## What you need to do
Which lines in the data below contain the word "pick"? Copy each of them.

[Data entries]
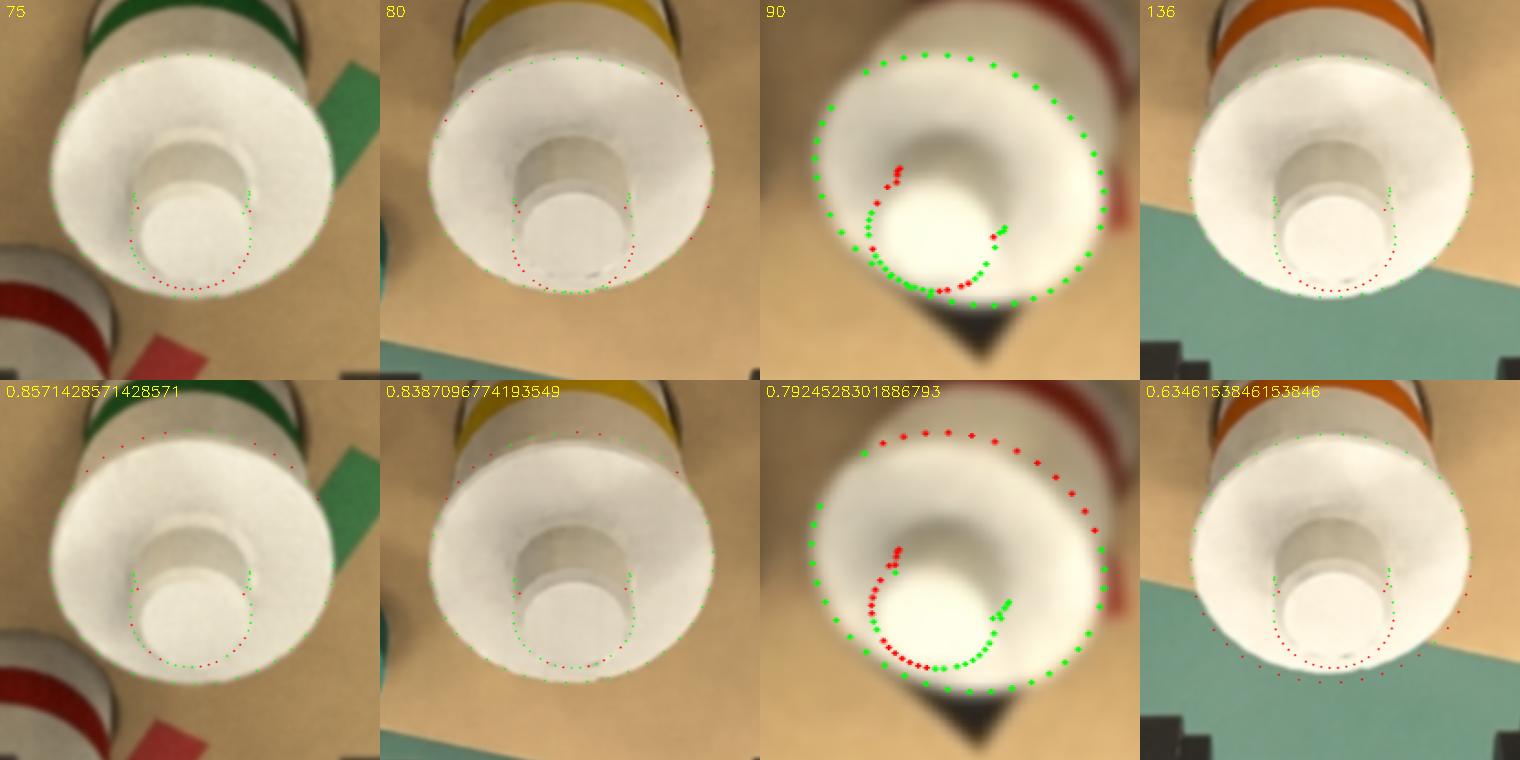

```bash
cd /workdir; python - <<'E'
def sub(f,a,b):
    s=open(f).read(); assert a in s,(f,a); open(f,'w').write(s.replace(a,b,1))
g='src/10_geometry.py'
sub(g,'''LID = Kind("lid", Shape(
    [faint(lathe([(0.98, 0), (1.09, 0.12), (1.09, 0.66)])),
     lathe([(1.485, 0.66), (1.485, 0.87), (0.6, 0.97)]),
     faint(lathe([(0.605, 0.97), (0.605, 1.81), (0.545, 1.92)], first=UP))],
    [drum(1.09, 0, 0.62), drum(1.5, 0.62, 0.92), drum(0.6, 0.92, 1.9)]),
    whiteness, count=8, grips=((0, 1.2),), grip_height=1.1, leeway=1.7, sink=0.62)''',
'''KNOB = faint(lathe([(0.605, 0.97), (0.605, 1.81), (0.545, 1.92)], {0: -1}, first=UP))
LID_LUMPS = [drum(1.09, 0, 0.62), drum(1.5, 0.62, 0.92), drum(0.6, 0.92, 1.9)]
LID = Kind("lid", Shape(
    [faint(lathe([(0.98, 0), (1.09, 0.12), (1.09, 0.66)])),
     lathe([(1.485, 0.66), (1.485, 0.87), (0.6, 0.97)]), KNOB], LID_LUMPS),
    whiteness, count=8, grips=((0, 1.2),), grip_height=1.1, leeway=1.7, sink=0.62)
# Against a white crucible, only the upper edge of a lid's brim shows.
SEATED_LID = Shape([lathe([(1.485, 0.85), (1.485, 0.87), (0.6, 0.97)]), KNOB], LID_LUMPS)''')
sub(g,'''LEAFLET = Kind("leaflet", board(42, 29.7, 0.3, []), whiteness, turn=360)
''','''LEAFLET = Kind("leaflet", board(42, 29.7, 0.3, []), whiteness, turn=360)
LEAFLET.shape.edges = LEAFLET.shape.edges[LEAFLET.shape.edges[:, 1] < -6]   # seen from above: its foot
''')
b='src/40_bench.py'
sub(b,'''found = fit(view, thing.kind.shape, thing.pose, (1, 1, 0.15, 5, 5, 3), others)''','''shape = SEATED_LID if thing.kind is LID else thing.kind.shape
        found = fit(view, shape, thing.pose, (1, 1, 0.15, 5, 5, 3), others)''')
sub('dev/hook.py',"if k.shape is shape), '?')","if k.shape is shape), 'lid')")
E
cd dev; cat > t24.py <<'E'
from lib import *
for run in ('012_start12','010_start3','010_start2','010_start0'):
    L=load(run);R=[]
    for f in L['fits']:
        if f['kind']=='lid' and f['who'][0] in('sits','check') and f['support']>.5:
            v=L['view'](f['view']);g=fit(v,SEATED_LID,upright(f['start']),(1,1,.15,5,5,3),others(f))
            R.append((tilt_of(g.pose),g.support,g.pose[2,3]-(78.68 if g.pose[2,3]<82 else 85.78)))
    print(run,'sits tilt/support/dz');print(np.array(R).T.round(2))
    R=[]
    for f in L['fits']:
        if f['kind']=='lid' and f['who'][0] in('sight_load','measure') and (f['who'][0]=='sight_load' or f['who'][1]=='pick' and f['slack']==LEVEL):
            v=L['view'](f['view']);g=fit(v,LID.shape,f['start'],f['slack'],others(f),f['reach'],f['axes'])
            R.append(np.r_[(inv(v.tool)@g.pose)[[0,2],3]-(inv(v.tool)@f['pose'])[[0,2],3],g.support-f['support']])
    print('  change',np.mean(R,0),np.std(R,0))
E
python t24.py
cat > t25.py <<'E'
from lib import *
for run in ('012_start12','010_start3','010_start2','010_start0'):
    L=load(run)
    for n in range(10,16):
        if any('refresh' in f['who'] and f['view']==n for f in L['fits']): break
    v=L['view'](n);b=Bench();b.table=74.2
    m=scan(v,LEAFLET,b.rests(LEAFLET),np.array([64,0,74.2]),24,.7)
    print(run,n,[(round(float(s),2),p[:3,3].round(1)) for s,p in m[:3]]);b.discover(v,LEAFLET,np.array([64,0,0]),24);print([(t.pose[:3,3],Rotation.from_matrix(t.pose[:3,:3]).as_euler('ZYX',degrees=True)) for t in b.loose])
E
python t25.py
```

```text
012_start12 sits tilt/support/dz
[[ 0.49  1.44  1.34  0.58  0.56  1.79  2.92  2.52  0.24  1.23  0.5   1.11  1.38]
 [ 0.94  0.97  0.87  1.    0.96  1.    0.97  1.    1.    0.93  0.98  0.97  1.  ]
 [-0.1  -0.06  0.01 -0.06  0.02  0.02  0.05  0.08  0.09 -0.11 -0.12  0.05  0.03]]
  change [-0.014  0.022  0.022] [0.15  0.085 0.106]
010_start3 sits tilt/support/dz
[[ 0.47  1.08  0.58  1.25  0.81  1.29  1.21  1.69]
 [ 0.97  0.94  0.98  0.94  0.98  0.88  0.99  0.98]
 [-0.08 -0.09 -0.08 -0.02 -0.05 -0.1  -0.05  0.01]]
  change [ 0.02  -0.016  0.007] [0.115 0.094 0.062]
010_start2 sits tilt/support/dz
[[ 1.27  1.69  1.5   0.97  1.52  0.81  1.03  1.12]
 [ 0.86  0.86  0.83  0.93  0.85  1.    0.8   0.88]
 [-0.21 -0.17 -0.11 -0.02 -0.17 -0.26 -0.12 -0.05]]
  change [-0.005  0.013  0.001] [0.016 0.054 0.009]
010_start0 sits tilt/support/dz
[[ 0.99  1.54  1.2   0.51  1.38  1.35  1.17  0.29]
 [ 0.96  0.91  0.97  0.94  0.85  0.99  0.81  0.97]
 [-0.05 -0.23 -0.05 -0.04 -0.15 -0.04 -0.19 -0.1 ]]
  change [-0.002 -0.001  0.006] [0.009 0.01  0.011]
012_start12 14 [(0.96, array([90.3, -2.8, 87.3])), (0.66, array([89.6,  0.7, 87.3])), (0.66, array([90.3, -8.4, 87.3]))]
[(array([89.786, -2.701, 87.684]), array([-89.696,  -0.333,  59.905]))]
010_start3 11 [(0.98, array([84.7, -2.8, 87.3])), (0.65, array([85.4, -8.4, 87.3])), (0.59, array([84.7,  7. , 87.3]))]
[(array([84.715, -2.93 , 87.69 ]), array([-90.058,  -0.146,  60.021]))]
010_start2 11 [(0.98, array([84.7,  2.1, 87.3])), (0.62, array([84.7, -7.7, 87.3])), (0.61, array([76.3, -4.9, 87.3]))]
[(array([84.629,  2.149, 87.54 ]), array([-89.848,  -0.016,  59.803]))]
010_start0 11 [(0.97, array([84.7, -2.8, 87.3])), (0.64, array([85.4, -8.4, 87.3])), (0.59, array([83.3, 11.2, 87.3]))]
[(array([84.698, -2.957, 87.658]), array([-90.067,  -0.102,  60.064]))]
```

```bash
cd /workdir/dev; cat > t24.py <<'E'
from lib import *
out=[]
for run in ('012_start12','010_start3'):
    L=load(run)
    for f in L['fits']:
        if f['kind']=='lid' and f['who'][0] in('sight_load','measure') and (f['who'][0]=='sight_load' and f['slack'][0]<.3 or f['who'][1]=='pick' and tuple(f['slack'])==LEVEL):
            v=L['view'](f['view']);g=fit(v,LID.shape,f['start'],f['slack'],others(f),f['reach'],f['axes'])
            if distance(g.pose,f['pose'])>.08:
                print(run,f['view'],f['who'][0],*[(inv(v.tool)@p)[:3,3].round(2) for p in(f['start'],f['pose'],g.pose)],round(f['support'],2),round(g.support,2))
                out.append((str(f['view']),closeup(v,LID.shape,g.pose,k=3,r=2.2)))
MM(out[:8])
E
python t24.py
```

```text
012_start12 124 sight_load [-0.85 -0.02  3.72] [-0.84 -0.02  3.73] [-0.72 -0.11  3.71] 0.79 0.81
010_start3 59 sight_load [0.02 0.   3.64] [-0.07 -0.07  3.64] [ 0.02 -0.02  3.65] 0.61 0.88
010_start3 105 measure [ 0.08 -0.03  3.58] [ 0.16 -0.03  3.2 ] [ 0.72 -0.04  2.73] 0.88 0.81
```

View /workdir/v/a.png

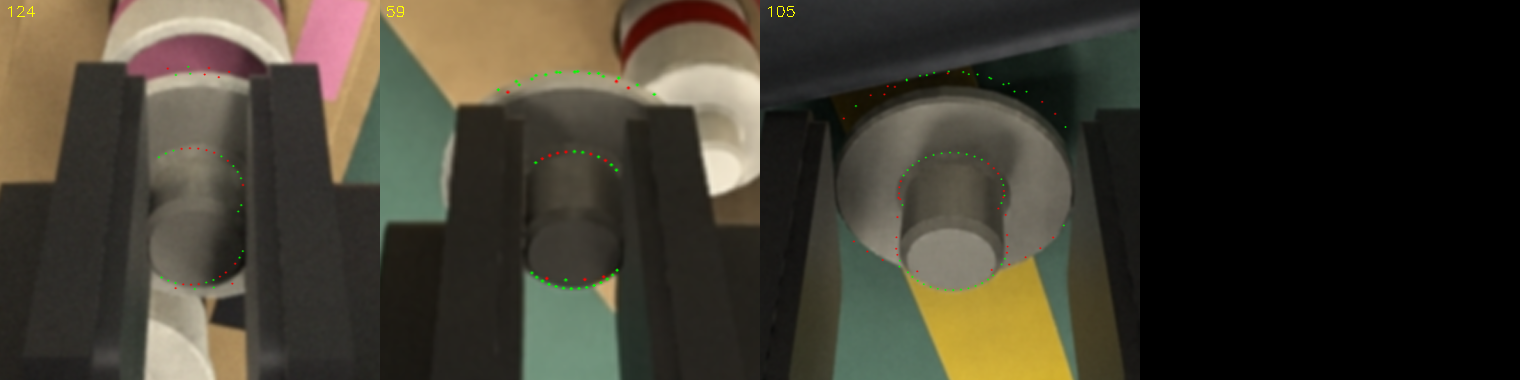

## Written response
        if f['kind']=='lid' and f['who'][0] in('sight_load','measure') and (f['who'][0]=='sight_load' or f['who'][1]=='pick' and f['slack']==LEVEL):
        if f['kind']=='lid' and f['who'][0] in('sight_load','measure') and (f['who'][0]=='sight_load' and f['slack'][0]<.3 or f['who'][1]=='pick' and tuple(f['slack'])==LEVEL):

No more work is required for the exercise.